Originally developed as a delivery strategy for poorly soluble small molecules, in which a drug was “encapsulated” within the LPN, strategies have emerged that allowed successful formulations of DNA-based drugs to be achieved. A 2019 review paper illustrates the range of LPN structures and approaches that have been employed.15
Importantly, the authors describe clearly how, even when a satisfactory formulation is achieved, this approach does not allow the precise control of possible biological response following administration — with issues of toxicity and immunogenicity being a serious limitation.
They also highlight issues of cost, reliability and scalability of manufacture as potential barriers to adoption. Against this background, silica nanoparticles can offer development and formulation scientists an alternate delivery vehicle with distinct advantages compared with systems based on LPNs.

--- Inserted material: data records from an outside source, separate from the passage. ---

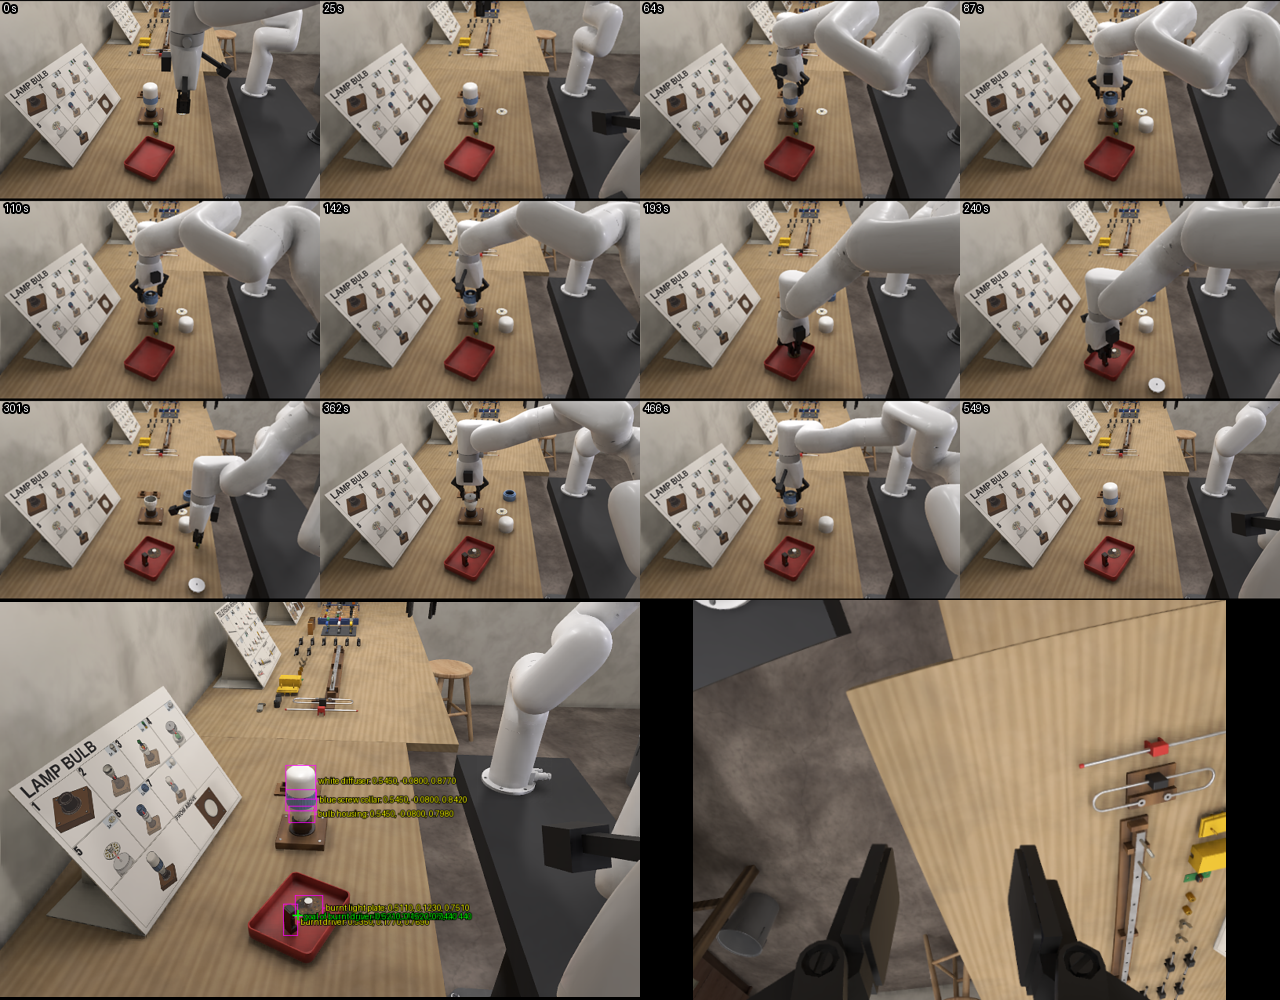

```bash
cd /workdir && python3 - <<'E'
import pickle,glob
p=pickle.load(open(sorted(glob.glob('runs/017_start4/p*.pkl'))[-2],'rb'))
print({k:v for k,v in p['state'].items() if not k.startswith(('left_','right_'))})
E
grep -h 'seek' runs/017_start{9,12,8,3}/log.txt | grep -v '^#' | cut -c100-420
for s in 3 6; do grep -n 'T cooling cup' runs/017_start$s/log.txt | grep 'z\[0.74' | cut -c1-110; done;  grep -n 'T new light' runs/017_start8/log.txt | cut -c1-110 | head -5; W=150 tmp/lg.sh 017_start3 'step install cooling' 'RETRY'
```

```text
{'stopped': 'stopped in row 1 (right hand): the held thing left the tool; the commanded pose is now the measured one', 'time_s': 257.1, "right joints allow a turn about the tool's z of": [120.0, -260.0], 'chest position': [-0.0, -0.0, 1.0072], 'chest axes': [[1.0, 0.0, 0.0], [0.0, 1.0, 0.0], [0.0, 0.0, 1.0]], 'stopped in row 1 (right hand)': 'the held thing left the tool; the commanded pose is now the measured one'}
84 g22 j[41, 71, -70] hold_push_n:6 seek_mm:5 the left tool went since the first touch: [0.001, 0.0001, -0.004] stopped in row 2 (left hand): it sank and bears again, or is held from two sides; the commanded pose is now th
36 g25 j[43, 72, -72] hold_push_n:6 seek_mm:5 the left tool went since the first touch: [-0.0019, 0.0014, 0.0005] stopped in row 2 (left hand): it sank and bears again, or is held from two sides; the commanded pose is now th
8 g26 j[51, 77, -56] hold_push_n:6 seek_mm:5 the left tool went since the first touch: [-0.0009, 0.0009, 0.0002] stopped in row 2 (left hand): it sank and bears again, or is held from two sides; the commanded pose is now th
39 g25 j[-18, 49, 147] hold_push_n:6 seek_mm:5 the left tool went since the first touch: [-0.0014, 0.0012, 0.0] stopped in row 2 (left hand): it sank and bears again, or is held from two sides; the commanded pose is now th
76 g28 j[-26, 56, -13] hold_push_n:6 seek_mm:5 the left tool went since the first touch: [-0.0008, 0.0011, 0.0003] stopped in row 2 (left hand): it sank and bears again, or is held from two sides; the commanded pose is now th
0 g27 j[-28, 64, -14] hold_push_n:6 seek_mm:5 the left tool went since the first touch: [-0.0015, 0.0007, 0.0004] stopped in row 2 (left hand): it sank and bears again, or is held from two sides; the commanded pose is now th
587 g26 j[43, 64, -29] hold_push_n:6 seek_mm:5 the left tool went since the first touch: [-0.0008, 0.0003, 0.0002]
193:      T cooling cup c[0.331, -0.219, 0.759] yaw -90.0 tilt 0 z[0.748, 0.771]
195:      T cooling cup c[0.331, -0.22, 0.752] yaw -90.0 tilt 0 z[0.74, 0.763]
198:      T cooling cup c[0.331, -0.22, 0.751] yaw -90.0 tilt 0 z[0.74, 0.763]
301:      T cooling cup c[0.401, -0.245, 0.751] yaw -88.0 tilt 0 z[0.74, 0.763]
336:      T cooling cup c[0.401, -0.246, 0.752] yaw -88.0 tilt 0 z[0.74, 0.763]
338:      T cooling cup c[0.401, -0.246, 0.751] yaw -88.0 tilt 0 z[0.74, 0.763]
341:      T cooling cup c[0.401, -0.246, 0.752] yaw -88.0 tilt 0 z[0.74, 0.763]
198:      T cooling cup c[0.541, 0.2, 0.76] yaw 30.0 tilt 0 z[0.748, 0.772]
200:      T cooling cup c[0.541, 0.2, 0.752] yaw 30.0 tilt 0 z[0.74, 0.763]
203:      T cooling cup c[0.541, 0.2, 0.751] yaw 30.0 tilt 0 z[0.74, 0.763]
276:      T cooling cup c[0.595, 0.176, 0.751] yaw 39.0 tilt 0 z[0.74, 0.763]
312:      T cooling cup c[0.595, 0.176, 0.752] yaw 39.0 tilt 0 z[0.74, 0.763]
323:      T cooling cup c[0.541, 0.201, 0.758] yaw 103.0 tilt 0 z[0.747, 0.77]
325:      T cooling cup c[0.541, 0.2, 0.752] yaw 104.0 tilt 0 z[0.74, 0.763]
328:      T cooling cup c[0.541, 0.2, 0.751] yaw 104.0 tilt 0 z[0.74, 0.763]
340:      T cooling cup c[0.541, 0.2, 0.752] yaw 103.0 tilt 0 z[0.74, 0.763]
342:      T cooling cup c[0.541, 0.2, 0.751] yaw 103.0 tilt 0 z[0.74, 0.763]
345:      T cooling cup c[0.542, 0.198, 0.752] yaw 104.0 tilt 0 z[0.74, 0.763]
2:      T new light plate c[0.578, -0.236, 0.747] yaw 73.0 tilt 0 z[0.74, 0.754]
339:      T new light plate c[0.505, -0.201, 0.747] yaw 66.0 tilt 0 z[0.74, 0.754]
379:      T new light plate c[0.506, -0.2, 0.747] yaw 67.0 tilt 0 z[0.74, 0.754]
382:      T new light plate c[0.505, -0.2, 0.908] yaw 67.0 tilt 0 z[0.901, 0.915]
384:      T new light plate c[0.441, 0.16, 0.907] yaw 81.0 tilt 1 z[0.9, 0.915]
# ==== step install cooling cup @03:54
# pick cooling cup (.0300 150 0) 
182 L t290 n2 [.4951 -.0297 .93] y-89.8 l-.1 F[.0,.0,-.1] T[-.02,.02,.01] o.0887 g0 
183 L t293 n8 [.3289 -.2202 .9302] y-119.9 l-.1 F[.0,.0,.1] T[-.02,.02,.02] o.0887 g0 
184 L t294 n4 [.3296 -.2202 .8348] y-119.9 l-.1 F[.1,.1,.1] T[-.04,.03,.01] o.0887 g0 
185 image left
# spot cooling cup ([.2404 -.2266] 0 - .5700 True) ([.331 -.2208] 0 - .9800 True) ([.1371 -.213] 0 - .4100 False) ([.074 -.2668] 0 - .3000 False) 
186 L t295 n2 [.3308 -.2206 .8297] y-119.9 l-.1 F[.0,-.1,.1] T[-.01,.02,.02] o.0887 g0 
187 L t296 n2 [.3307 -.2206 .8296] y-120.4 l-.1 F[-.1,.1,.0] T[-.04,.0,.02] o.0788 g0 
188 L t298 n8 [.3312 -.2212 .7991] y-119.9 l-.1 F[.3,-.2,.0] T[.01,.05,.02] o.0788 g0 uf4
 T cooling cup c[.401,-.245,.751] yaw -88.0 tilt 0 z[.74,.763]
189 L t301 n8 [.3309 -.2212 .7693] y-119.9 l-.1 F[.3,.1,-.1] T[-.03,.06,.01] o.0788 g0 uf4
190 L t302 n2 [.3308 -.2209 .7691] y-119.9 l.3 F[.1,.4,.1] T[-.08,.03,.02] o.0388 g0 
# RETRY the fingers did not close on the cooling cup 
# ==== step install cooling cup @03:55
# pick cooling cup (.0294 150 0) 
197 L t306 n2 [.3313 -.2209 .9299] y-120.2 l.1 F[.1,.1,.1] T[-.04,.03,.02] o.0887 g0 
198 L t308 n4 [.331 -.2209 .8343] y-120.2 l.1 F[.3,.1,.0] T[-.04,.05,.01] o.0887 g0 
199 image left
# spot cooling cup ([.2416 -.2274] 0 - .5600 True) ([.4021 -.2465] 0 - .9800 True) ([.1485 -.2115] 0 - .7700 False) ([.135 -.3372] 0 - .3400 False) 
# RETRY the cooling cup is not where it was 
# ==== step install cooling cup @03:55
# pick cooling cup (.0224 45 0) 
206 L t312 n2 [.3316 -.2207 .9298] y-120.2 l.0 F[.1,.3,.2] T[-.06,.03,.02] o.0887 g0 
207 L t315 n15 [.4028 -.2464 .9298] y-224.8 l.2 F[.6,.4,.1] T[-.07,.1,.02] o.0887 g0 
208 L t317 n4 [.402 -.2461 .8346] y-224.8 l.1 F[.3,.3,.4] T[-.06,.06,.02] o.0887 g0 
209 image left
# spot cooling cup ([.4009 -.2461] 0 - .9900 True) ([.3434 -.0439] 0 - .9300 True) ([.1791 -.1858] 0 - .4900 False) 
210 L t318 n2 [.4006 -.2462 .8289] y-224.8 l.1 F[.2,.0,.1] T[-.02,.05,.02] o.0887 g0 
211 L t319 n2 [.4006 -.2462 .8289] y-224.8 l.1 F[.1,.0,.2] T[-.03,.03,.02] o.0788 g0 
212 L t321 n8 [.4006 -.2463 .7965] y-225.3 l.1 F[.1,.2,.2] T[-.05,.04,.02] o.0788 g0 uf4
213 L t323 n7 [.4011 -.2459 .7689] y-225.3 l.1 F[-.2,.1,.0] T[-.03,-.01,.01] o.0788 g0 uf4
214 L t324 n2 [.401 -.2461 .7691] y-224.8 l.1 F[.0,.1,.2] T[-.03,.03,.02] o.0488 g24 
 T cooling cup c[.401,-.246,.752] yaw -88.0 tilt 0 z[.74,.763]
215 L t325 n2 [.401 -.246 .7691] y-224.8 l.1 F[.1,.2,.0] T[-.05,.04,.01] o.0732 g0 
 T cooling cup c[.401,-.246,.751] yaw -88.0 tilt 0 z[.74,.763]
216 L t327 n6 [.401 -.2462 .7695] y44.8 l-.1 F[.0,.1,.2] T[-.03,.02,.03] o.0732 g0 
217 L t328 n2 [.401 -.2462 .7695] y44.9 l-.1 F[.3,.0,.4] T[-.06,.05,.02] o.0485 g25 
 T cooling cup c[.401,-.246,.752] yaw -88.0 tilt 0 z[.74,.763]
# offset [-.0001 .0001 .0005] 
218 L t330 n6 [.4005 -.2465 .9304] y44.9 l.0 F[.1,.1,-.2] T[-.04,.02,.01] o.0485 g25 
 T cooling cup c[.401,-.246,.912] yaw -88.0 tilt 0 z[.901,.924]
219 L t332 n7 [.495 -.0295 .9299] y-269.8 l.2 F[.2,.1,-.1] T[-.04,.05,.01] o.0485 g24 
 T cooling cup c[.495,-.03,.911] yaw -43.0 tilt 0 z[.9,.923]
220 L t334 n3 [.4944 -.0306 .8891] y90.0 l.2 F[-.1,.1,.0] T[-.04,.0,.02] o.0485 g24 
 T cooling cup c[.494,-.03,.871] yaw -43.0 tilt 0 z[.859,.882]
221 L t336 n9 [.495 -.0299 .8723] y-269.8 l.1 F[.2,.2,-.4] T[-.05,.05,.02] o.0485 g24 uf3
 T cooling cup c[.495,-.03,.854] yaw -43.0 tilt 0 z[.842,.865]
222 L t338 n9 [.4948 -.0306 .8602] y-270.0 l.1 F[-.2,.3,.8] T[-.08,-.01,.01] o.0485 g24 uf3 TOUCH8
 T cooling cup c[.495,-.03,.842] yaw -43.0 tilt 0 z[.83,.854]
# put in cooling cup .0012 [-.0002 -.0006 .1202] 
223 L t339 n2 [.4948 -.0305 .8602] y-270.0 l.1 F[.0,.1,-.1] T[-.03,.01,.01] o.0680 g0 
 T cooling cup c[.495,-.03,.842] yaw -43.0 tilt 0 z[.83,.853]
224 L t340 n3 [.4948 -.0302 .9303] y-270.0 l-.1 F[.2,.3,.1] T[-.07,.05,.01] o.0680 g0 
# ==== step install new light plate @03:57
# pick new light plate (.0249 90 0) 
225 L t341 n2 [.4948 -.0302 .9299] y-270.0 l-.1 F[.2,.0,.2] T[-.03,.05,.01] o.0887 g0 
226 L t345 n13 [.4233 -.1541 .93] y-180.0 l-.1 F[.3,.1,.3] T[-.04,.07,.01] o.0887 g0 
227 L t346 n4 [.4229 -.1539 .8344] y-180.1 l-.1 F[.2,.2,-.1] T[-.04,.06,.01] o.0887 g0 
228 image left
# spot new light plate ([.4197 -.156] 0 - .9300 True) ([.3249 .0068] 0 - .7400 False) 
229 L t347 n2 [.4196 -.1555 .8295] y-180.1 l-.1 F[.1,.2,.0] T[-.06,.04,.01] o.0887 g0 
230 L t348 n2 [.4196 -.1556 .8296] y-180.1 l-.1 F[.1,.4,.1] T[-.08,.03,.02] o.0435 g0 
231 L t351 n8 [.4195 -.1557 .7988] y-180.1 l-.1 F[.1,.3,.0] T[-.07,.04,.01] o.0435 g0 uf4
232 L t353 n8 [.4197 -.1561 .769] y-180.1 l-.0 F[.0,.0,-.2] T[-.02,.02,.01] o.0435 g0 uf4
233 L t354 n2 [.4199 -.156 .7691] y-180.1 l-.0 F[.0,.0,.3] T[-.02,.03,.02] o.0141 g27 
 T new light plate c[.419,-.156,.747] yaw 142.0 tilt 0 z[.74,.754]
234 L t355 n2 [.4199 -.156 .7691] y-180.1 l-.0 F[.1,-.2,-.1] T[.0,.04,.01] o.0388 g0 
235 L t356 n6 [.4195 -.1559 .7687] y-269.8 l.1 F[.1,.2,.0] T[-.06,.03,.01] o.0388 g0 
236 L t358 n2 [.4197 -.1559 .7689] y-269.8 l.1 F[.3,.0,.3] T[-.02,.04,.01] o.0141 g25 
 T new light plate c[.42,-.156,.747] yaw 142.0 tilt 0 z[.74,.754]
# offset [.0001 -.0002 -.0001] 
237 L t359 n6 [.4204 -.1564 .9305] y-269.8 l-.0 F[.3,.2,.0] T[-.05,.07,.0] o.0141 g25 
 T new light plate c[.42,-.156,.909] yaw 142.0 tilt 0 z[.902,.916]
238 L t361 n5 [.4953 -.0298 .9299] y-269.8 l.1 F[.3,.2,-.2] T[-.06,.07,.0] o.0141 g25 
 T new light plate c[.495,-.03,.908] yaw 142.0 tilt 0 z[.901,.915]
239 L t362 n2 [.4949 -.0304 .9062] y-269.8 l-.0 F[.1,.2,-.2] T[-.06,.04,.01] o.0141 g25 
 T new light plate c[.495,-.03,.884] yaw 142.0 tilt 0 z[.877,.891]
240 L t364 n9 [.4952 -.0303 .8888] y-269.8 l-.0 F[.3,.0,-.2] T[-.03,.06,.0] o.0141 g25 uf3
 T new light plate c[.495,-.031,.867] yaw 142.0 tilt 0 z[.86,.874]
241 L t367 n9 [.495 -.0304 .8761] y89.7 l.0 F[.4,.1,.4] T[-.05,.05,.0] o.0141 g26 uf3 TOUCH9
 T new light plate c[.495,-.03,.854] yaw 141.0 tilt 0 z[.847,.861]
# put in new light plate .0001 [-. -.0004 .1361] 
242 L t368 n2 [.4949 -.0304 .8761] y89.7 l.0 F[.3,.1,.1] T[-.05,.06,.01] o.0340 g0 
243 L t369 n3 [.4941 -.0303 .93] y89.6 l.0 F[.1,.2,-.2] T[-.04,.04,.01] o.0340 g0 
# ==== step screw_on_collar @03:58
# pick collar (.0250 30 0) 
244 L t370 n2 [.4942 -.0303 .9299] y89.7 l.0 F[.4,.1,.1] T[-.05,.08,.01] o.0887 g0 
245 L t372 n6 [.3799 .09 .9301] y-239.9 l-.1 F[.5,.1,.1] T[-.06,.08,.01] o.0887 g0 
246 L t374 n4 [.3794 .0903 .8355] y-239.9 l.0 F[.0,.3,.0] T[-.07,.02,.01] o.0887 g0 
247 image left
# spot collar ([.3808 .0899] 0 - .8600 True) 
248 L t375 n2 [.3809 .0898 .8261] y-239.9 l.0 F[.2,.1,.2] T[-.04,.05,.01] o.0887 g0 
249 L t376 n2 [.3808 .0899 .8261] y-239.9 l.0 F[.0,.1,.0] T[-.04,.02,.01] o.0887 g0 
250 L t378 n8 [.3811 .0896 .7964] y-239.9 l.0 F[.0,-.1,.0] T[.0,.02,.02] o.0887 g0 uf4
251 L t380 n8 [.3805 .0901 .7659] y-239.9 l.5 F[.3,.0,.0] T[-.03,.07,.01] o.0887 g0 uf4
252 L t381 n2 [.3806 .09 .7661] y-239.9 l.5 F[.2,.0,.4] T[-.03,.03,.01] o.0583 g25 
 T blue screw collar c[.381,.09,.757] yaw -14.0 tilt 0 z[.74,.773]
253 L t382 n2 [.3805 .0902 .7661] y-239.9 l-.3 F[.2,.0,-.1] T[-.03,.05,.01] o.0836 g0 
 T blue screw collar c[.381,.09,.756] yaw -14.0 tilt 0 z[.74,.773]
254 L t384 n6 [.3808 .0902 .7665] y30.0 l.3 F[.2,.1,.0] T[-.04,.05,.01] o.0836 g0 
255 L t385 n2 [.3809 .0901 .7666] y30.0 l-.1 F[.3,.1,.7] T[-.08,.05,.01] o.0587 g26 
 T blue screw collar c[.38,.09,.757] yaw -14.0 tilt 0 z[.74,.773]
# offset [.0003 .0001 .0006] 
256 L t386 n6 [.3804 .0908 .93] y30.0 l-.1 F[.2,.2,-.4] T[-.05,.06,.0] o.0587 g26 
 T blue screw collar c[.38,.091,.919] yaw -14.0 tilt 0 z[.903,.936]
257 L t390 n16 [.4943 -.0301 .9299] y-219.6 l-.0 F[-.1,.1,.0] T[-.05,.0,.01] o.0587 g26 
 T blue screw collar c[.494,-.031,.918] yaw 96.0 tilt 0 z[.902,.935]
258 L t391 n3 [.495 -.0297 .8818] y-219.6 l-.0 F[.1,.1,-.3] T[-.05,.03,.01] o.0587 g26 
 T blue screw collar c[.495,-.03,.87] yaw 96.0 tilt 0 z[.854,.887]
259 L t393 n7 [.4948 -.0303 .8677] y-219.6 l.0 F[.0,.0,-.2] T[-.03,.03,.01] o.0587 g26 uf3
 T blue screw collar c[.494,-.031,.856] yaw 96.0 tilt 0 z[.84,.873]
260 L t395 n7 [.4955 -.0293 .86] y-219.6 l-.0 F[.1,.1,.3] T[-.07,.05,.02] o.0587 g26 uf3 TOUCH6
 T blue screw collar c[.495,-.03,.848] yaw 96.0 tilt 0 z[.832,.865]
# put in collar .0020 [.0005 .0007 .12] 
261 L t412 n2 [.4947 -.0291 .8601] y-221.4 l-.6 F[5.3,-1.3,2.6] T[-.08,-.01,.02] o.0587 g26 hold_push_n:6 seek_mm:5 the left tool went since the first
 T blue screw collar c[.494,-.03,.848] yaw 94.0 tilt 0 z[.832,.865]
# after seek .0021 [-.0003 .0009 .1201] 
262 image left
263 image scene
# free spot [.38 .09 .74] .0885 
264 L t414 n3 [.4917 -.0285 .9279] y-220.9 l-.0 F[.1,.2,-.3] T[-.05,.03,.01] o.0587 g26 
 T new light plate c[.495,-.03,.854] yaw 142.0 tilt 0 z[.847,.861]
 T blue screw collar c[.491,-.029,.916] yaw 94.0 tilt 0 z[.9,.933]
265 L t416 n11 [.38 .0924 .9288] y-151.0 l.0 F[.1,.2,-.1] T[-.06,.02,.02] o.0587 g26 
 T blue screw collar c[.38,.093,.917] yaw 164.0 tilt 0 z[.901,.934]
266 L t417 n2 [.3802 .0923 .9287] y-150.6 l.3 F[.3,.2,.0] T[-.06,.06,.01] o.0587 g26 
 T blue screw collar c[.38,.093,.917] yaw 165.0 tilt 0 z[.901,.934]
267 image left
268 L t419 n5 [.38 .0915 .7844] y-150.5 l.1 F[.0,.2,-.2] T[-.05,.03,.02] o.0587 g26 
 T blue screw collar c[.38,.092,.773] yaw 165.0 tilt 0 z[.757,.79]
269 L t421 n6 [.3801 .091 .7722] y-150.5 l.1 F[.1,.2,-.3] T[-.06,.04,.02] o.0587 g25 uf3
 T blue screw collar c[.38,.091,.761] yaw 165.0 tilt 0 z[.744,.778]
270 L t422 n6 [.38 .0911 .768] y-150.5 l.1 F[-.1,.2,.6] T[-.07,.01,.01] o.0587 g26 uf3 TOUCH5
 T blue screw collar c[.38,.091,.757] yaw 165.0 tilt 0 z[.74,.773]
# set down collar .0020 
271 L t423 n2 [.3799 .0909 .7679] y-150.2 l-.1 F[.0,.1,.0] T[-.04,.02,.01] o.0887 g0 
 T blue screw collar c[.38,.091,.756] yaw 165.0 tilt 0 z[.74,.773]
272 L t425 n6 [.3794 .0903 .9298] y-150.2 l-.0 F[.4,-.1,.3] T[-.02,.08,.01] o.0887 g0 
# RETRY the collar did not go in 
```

In particular, one new class of silica nanoparticles, specifically engineered for use as a drug delivery platform, exhibits favourable performance in a series of proof of concept and preclinical studies.
Known as Nuvec, the particle has a novel surface structure that can be functionalised with PEI (polyethyleneimine) to strongly bind and protect oligonucleotides to help delivery to the cell membrane.
Crucially, it has been shown that this novel topography protects the plasmid DNA from nuclease degeneration. Upon reaching its target, the particle has strong cellular uptake based on charge attraction: it efficiently attaches itself to the cell membranes and enters the cell nucleus. Figure 1 illustrates the process of cellular uptake, endosome escape and nucleic acid release, and protein antigen expression.
Figure 1: Schematic to illustrate the Nuvec mode of action
A significant benefit, confirmed in preclinical work, is a loading capacity higher than that of alternative silica nanoparticle shapes. It is also versatile in that it can be loaded with multiple plasmids, both small and large.
Moreover, in animal model studies, when given a single IV injection and the followed with time, no significant changes in silica levels were detected in the plasma, liver, spleen and brain versus controls.
In the context of siRNA delivery, two siRNA molecules can be loaded. When delivered to the target cell, both can then act to modulate specific intracellular pathways. This allows for the targeting of specific tumours and the inhibition of identified signalling pathways.
A further interesting property is Nuvec’s thermostability. It can be freeze-dried, stored at room temperature or at –4 °C, and reconstituted up to 30 days later without degradation and loss of function of the nucleic acid payload.
To date, companies developing DNA/RNA-based oncology drugs or vaccines have had a limited choice of delivery systems to work with — LPNs, viral vectors or electroporation being the established choices.
Although these can produce good results, there are significant challenges to overcome, such as undesirable side-effects (accumulation in the liver), the infection of healthy cells and the stimulus of unwanted immune cell activity.
In addition, the process and cost of manufacture of LPNs limits their application. With Nuvec, we aim to offer R&D and formulation scientists a viable and powerful alternative that addresses these issues and look forward to a future wherein Nuvec has enabled and accelerated the introduction of novel siRNA (and other nucleic acid based) therapeutics.